In a custody proceeding pursuant to Family Court Act article 6, the mother appeals, as limited by her brief, from so much of an order of the Family Court, Richmond County (Clark, J.), entered March 3, 1995, as denied her petition for a change in custody of her child, Andrew Lopez, from the maternal grandfather and step-grandmother to her.
Ordered that the order is reversed insofar as appealed from, on the law and the facts, without costs and disbursements, and the petition is granted, and the matter is remitted to the Family Court, Richmond County, for the making of an order effectuating the change of custody of the child.
"[A] change in custody should be made only if the totality of the circumstances warrants a change that is in the best interests of the child” (Matter of Paul Seth G. v Antoinette M., *399227 AD2d 620, 622; see also, Eschbach v Eschbach, 56 NY2d 167). Moreover, "[t]he determination of a child’s custody by a hearing court is entitled to great weight on appeal, and should not be set aside lightly, as it is to a large extent a matter of the court’s discretion, depending heavily upon the Judge’s assessment of the credibility of witnesses and the character and temperament of the parties” (Matter of Vernon Mc. v Brenda N., 196 AD2d 823). However, that discretion is not absolute and may be set aside where it lacks a sound basis in the record, or is contrary to the weight of the evidence (see, Matter of Darlene T., 28 NY2d 391; Young v Young, 212 AD2d 114, 117).

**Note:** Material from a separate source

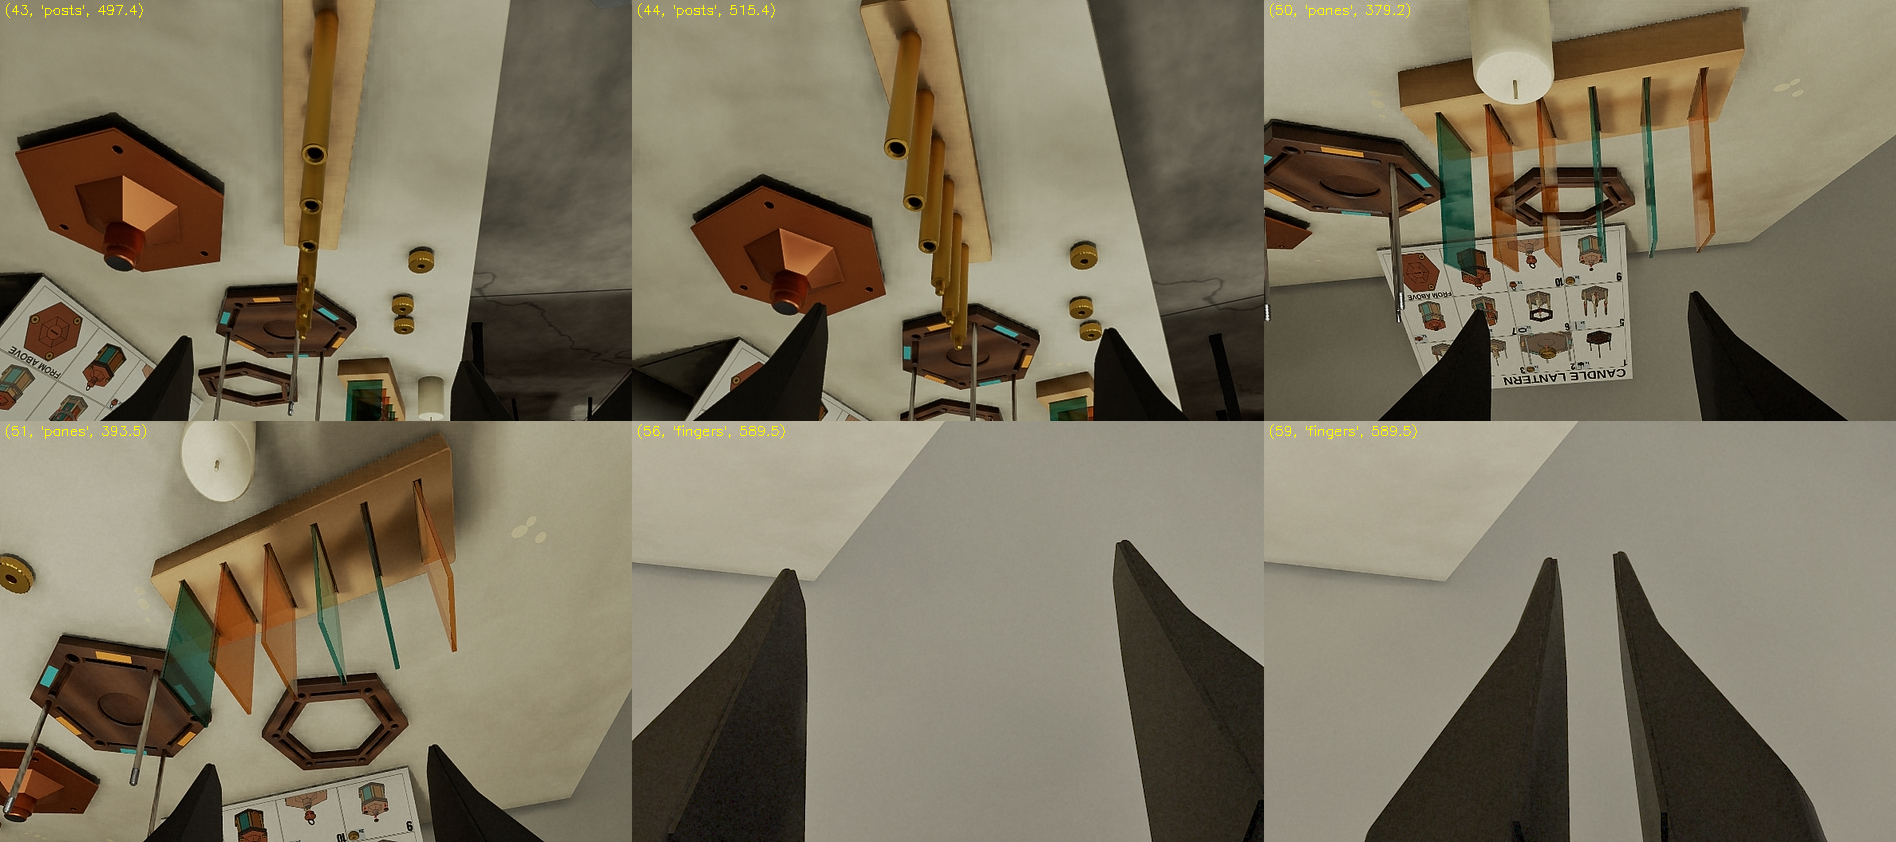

Here, the Family Court’s determination was contrary to the weight of the evidence. While not determinative (see, e.g., Young v Young, supra; Matter of Prete v Prete, 193 AD2d 804), both the court-appointed psychiatrist and the Family Court probation officers recommended and testified that in their respective opinions custody of the child ought to be given to the appellant mother. Additionally, the record reflected that the mother was a good parent, that her other three children were well cared for, that her abusive husband was no longer in the household, and that she was seeking to improve her life by attending community college. While the Family Court recognized that either the appellant mother or the respondent grandparents would be adequate caretakers, in light of the record, it erred in finding that the mother was not committed to the child, and custody should have been awarded to her. Rosenblatt, J. P., Pizzuto, Friedmann and Goldstein, JJ., concur.